In their first home game of the season, Alabama defeated Tennessee 34–21 at Denny Stadium. With just over four minutes left in the game and the score tied 21–21, the Baby Tide scores a pair of late touchdowns after Tennessee turnovers for a 34–21 victory. Both touchdowns were scored by, Richard Todd first from 35-yards and the second from two-yards out. Against Tulane, Alabama rallied from a 10-point deficit with just under six minutes left in the game for a 21–20 victory at Denny Stadium. Alabama took a 7–0 lead on the third play of the game when Willy Shelby scored on an 82-yard touchdown run. However, The Green Wave responded with a pair of touchdowns on a one-yard Gary Rudick run and a 67-yard Wyatt Washington punt return that made the score 14–7 in their favor at the end of the first quarter. A 39-yard Mike Davis field goal cut the Tulane lead to 14–10 at halftime. After a one-yard Wally Harris touchdown run early in the fourth extended the Green Wave lead to 20–10, Alabama closed the game with a 29-yard Davis field goal and an 11-yard Mike Stock touchdown run for the 21–20 victory.
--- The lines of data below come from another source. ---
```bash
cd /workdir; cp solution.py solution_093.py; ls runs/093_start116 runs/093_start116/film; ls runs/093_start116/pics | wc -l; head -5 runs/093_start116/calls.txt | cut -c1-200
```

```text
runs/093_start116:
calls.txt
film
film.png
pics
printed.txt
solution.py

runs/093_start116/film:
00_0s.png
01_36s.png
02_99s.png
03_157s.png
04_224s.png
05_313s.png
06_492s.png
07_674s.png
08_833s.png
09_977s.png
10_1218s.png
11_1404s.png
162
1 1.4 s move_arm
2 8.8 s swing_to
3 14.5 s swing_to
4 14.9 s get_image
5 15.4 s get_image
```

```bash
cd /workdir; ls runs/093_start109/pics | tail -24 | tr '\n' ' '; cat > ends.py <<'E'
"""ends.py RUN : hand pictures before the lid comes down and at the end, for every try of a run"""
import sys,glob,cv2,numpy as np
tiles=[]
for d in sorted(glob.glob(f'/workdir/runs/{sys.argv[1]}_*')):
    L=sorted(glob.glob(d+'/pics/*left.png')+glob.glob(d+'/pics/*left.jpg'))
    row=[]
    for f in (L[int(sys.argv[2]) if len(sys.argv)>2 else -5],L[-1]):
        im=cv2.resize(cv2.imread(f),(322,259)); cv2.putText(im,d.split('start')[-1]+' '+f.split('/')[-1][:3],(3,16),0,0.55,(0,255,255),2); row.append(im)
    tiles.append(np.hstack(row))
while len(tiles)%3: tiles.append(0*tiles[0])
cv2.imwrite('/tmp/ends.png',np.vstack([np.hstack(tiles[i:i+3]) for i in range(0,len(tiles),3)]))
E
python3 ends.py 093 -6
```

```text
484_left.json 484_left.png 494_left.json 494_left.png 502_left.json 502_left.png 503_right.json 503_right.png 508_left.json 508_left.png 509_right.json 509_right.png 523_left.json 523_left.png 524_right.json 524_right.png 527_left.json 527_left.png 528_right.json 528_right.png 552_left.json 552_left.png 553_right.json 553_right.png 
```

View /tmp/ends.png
In their final game at Auburn, the Baby Tide for the third consecutive game came from behind and defeated the Tigers 17–14. After a scoreless first, a 24-yard Mike Davis field goal gave Alabama a 3–0 lead in the second quarter. However, Auburn took a 7 halftime lead after Mitzie Jackson scored on a short run in the final second of the first half. The Tigers then extended their lead to 14–3 early in the third quarter when Jack Verucchi scored on a 40-yard touchdown run that capped their opening drive of the second half. Alabama then closed the game with touchdowns on a short Richard Todd run in the third and on a Stock run in the fourth. This game also marked the final played by a freshman team at Alabama as the NCAA changed their rules and allowed freshmen to compete with the varsity squad starting in 1973.